Михальцевич долго рылся в сумке, наконец нашёл мандат, подал Сапежке:

– Читайте, пожалуйста. Мы из Москвы.

Мандат прочли по очереди, сначала Сапежка, потом Иванчиков, переглянулись.

– Все в порядке, товарищ Сорокин, – отдал Сапежка мандат Шилину, – прошу извинить. Можете ехать дальше. Вам куда?

– Нам до Гомеля, – ответил Михальцевич.

– Ну что ж, до встречи в Гомеле. – Сапежка козырнул и, словно оправдываясь, склонил голову.

Ксения перестала плакать, удивлённо посматривала то на Катерину, то на Иванчикова, ничего не могла понять.

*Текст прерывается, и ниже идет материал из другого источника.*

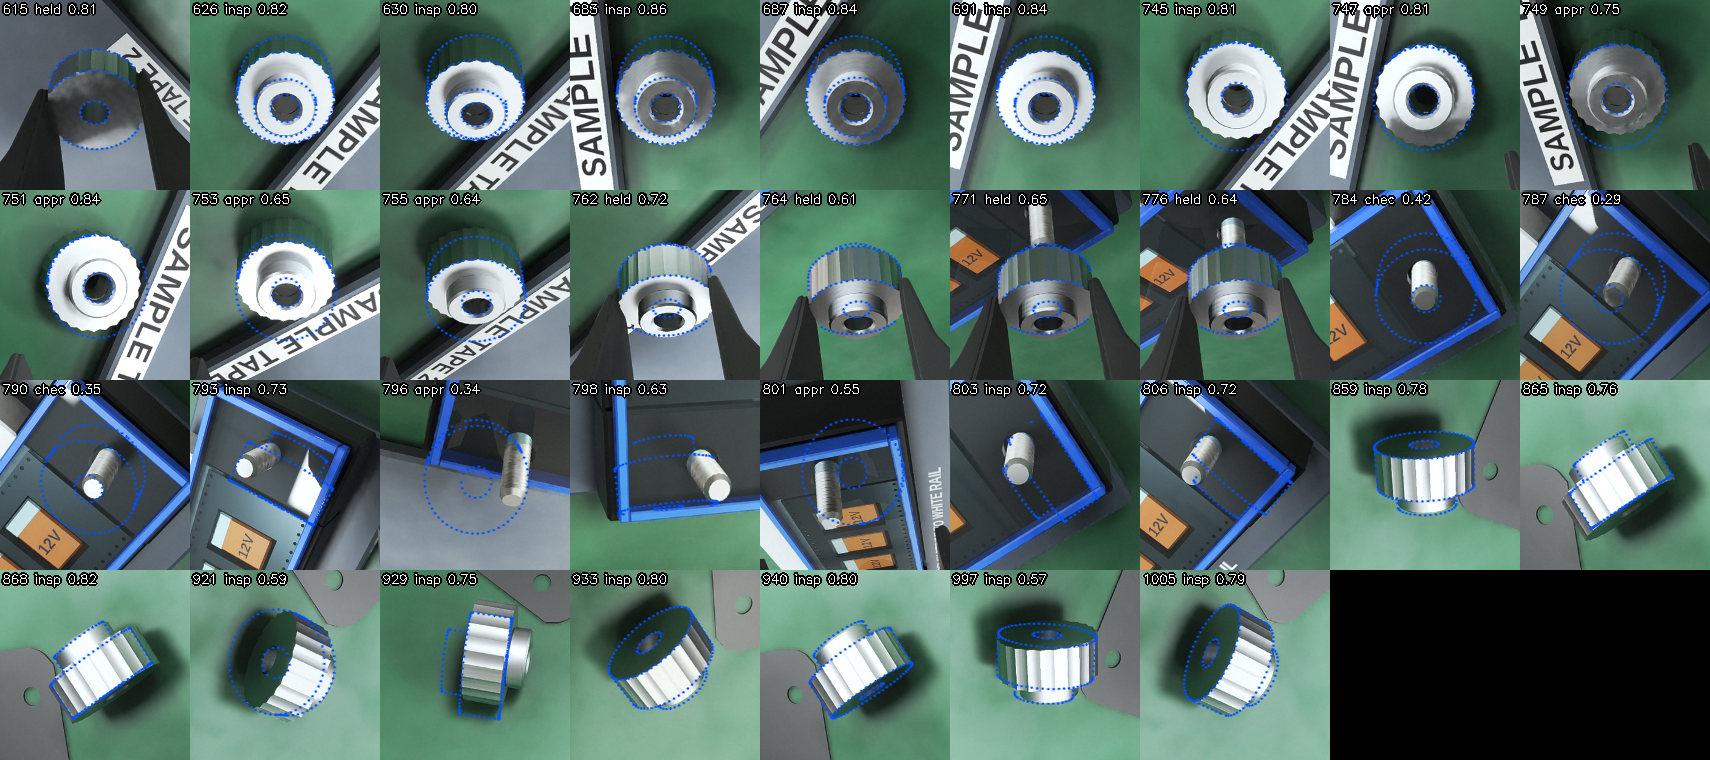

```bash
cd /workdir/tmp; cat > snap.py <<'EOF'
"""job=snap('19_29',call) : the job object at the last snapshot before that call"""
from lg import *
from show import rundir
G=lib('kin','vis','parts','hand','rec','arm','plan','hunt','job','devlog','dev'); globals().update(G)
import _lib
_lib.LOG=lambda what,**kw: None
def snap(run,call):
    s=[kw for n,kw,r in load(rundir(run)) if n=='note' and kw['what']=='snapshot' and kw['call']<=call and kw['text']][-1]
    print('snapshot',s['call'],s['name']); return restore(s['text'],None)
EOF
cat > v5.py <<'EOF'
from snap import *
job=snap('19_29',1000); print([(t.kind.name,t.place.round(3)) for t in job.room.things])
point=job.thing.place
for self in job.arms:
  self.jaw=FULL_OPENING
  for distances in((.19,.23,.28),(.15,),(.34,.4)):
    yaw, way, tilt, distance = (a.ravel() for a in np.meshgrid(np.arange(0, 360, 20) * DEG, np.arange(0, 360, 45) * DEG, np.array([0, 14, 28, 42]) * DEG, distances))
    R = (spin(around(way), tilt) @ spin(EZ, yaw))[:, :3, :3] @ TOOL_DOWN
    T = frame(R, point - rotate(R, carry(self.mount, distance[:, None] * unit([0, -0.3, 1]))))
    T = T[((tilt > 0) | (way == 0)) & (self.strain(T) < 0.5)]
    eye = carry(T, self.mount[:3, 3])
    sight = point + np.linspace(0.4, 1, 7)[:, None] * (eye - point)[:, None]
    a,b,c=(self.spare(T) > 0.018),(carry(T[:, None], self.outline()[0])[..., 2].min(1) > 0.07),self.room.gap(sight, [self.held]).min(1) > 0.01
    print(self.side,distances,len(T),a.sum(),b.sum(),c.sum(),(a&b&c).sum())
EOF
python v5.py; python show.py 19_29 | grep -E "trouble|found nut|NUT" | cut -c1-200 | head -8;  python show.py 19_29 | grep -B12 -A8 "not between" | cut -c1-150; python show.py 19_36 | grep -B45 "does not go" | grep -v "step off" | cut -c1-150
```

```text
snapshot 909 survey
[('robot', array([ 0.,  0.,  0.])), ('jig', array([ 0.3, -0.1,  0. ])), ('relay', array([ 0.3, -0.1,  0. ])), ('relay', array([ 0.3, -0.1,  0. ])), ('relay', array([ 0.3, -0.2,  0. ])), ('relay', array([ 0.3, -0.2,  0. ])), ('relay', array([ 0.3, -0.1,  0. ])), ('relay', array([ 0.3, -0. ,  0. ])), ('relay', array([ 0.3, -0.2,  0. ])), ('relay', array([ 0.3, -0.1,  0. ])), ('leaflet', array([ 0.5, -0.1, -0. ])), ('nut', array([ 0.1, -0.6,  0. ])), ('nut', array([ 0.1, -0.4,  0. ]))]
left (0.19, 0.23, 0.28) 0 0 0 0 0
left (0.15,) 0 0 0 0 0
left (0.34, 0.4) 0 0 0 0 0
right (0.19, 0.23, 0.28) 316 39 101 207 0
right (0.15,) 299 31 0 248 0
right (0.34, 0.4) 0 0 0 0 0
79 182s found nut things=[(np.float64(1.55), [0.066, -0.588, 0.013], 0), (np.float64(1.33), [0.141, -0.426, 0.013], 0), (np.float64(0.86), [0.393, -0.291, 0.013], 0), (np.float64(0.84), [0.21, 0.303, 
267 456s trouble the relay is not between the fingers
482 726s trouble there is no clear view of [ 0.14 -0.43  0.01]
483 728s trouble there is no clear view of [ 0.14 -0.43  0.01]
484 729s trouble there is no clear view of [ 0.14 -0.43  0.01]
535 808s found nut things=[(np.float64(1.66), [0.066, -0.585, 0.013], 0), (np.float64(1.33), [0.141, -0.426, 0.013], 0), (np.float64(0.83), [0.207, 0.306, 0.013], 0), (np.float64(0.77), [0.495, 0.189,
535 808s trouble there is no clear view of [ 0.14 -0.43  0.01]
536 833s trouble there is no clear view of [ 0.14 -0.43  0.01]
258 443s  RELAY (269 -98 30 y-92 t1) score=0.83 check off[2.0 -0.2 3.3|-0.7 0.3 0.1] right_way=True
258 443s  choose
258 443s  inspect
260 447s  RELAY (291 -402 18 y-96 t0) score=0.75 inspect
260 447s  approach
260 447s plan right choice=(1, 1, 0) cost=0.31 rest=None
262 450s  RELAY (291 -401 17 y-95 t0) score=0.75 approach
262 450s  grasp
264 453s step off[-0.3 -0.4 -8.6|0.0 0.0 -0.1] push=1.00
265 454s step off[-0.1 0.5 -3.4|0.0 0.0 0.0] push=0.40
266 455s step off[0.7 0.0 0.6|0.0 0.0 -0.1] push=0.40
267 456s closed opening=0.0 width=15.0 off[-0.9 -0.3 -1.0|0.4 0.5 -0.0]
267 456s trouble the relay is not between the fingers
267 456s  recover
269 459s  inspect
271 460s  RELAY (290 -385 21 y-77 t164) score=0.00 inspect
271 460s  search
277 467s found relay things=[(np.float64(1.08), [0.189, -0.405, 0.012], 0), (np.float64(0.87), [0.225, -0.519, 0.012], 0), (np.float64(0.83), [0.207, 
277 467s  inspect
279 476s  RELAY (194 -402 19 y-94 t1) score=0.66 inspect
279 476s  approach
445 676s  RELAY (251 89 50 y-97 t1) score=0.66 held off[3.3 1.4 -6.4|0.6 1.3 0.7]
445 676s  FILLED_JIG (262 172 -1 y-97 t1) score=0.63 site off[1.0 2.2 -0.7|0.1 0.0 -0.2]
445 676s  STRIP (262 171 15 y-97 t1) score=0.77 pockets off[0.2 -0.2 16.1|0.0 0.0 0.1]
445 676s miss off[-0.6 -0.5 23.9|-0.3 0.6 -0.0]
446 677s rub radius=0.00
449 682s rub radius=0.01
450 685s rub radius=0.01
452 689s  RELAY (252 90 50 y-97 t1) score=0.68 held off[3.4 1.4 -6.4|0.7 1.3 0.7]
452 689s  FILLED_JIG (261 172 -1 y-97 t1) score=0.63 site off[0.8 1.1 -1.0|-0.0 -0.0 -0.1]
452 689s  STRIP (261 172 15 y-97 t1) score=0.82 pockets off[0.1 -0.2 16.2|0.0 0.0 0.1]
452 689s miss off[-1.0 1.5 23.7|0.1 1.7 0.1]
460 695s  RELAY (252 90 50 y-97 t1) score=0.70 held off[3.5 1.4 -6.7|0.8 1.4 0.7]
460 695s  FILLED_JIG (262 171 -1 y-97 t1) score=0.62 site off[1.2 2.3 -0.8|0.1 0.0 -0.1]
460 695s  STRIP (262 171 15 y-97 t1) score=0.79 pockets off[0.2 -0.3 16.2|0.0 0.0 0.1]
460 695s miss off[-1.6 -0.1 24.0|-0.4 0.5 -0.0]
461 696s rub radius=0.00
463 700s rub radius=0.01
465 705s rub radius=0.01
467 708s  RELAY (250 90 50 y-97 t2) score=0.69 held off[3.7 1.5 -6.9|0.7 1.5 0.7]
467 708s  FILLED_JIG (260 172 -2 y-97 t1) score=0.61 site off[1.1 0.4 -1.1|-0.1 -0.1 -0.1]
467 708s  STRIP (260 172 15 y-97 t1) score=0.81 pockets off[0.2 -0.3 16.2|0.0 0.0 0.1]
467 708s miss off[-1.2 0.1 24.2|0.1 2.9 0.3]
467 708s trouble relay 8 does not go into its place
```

Народ разошёлся.

– Обозналась девчонка, – сказал хлопец в бушлате и тоже пошёл в своё купе. – Промашечка вышла.

Катерина взяла Ксению за руку, повела к выходу.

– Тебе сейчас сходить, – сказала она. – Твой разъезд.

– Тётя, так они же бандиты.

– Молчи. Без тебя разберутся.

Поезд остановился всего на одну минуту. Ксения едва успела сойти, как он тронулся.

Сапежка сказал Катерине:

– В Гомеле вы нам понадобитесь.

– Хорошо, я не отойду от вас, – пообещала Катерина.

Однако до Гомеля так и не доехали. Через два перегона на полустанке Михальцевич и Шилин схватили свои мешки, сумки и выскочили из вагона. Сапежка, как только они направились к выходу, сделал знак Иванчикову и тоже рванулся к двери. Спрыгивая уже на ходу, увидели, что те двое удаляются в сторону вокзальчика.

На полустанке было всего два домика: один станционный, второй жилой, с пристроенным сарайчиком. Со всех сторон за полустанком начинается молодой сосняк. Но рос он всего лишь небольшим островком – за ним лежало широкое голое поле.

Шилин и Михальцевич дали маху, сойдя здесь. Они рассчитывали сразу же скрыться в чащобе и, поверив в удачу, приняли этот сосняк за большой лес. А большой лес чернел отсюда верстах в трех. Заметив, что сошли на полустанке и двое чекистов, поняли, что теперь те от них не отстанут. Двое на двое, преимущества ни у кого не было.

– Сволочи, – выругался Шилин, – привязались.